Restatements can be an Anti-Pattern because they can be "a common
response to a recurring problem that is usually ineffective and risks
being highly counterproductive" [WP-ANTIPATTERN]. Section 3
discusses the recurring problems as perceived by document authors,
Section 4 explains why restatements can be ineffective and
counterproductive, and Section 5 discusses how to use restatements in
a way that is not.
3. Reasons for making restatements
There are many reasons that cause document authors to include
restatements in their work, many of which are actually good reasons
once the perils of restatements are properly managed.

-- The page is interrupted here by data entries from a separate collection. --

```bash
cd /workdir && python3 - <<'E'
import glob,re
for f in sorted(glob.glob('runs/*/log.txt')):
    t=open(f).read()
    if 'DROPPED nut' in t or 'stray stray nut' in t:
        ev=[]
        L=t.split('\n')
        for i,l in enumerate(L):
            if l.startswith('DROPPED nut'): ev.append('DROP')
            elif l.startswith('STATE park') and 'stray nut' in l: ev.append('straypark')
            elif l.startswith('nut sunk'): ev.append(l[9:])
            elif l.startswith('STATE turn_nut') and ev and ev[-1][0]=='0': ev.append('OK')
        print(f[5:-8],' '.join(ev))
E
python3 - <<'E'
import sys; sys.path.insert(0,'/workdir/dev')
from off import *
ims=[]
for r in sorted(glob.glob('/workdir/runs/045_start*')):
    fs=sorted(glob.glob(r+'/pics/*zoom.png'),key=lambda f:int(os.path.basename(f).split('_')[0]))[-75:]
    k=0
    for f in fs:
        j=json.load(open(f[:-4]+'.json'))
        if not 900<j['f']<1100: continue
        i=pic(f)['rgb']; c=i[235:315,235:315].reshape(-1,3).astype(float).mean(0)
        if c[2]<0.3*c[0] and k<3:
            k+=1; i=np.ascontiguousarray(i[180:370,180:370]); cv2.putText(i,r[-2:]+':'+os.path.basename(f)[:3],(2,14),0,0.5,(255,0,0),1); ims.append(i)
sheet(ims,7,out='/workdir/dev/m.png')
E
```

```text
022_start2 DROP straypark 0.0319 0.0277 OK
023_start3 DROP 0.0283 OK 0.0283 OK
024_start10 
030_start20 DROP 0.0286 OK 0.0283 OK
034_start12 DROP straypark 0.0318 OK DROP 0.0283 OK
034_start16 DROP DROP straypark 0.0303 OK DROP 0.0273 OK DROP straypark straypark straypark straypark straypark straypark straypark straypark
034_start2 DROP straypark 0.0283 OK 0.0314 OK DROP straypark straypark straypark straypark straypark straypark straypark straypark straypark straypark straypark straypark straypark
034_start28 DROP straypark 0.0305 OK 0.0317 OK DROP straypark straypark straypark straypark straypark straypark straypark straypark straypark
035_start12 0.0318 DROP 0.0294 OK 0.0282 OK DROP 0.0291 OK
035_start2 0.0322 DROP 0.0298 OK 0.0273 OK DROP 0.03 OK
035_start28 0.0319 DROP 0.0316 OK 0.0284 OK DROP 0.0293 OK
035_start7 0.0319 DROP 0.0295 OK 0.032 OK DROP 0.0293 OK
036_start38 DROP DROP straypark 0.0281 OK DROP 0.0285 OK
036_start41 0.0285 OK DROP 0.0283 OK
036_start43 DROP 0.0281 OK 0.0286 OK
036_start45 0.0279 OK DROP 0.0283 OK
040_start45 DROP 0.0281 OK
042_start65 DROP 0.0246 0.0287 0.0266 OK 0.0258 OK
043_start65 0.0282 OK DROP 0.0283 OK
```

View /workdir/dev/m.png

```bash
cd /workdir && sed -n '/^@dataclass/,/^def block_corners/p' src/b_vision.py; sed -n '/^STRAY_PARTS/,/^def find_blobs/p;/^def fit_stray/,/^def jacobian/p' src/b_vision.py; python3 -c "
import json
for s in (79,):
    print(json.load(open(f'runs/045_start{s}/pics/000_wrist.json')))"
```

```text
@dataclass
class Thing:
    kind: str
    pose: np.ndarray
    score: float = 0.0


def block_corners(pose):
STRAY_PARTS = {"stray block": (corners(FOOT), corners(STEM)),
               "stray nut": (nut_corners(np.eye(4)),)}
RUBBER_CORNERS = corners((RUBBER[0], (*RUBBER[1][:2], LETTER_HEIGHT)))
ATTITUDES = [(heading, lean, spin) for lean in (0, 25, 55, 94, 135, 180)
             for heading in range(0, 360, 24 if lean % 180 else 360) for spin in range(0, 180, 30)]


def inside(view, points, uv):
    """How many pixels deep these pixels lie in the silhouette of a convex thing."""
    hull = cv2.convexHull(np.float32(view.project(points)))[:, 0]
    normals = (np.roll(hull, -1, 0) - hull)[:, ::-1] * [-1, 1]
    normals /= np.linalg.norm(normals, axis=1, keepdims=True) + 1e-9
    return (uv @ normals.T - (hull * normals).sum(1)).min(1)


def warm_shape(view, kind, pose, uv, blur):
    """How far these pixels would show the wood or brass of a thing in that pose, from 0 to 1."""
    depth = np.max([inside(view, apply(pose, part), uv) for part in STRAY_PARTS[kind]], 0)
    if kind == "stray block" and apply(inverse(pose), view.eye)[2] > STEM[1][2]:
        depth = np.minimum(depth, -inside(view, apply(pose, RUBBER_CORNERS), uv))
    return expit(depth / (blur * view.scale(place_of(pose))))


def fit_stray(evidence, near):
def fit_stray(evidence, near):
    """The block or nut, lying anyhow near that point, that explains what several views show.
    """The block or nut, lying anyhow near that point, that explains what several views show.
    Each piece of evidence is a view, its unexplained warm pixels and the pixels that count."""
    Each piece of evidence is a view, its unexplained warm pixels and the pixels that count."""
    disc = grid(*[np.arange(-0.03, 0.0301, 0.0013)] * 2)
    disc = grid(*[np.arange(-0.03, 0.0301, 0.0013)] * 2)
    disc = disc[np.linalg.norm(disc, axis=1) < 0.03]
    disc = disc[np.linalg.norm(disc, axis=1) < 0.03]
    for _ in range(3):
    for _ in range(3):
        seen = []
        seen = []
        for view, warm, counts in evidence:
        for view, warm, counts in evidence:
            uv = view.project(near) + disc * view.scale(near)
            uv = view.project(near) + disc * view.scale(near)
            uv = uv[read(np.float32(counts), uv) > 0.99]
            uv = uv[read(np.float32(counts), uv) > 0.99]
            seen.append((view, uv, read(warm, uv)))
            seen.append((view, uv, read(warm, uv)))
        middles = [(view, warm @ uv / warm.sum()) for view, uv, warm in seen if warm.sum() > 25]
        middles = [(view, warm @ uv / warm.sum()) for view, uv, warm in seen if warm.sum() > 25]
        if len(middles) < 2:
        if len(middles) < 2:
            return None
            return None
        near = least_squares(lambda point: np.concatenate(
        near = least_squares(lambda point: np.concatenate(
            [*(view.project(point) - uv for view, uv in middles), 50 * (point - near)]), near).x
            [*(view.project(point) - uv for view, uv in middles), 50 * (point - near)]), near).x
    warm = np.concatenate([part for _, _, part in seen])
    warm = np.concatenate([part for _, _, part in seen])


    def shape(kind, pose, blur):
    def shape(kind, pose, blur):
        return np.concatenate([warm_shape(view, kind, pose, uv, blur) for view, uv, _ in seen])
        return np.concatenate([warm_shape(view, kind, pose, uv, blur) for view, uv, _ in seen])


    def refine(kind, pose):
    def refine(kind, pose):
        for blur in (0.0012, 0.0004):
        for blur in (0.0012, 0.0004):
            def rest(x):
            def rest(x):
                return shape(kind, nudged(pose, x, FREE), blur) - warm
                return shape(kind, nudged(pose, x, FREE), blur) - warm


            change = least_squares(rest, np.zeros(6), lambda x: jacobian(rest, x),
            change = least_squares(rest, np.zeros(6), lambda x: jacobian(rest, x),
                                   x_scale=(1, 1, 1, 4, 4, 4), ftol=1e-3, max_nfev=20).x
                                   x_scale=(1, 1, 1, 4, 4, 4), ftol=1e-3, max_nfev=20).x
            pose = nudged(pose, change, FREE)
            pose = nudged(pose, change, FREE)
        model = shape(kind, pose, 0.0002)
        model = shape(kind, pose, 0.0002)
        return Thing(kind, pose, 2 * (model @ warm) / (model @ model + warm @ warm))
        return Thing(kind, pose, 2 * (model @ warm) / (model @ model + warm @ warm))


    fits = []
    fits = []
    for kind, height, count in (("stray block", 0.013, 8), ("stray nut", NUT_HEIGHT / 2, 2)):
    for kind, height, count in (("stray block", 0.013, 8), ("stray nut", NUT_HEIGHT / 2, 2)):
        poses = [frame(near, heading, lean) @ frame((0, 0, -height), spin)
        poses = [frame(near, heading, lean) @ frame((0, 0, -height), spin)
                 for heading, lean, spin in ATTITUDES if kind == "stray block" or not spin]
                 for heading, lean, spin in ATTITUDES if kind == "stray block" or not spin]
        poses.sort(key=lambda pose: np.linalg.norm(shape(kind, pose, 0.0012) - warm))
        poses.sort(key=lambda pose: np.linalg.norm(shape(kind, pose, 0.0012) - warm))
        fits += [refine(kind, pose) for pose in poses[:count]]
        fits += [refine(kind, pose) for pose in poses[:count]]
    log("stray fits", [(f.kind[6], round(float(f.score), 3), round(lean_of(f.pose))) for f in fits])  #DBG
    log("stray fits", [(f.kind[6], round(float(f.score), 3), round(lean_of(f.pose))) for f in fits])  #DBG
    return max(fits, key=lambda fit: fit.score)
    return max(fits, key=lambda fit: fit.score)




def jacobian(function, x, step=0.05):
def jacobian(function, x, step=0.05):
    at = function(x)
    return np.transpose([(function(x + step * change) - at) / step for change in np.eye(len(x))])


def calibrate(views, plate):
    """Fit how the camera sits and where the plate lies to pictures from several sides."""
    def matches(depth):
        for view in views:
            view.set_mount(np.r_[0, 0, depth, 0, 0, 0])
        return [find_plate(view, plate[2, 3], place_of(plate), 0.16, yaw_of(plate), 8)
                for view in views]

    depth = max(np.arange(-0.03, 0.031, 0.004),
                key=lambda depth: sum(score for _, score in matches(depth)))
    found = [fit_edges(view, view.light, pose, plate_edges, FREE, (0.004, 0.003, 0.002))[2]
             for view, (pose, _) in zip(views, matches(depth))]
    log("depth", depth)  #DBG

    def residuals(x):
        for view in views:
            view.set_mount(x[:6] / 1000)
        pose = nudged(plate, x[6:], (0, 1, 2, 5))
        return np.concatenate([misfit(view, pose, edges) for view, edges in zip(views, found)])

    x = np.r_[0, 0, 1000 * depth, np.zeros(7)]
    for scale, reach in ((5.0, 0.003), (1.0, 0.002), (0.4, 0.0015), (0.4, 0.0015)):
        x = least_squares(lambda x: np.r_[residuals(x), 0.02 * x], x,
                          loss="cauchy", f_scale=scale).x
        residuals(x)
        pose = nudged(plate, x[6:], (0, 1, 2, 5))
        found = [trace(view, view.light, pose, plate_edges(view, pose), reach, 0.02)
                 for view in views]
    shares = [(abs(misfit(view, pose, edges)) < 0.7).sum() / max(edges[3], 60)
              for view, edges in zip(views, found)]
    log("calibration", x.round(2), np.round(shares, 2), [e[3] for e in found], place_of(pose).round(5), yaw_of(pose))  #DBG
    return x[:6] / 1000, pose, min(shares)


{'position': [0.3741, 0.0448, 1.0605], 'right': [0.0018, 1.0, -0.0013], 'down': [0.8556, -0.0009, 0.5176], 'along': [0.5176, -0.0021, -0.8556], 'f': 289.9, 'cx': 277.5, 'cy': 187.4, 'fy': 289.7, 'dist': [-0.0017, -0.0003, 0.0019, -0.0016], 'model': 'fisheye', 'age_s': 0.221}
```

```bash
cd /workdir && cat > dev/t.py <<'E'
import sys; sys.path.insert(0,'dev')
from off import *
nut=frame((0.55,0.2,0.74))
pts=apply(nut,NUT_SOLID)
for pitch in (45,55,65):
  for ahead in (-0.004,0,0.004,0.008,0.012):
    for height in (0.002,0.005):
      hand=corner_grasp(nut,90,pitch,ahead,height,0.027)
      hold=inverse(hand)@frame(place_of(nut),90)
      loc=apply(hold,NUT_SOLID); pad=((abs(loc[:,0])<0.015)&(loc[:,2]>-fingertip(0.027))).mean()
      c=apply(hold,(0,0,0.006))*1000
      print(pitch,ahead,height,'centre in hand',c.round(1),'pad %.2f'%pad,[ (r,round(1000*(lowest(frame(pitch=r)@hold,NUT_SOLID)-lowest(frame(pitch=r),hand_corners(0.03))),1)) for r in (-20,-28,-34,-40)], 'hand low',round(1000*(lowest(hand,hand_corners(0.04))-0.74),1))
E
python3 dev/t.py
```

3.1. Integrating a Complicated Base Standard Ecosystem
Sometimes the source of the actual normative statement is complex and
would require considerable time to digest. A _simplifying_
restatement tries to shield the reader by rephrasing or summarizing
information from that source.
Such a restatement can be of good intention, or it can try to hide
complexity that the referencing document actually does make required
to incur.
3.2. Trying to be a Textbook for the Implementer
More generally, a restatement can attempt to be a directly useful
source for an implementer or user of a standard, e.g., by giving a
mere checklist of items (not necessarily complete!) that must be
implemented instead of actually identifying where the requirement and
possibly its finer points come from.
3.3. Increasing Availability from a Source with Restricted Access
In some cases, normative information from a cited document is not
openly available, but only under specific conditions that cannot be
expected to be satisfied by all users of the referencing document,
such as membership in an organization or payment of a non-trivial
fee. It may be appropriate to restate information from such a source
so the referencing document becomes useful.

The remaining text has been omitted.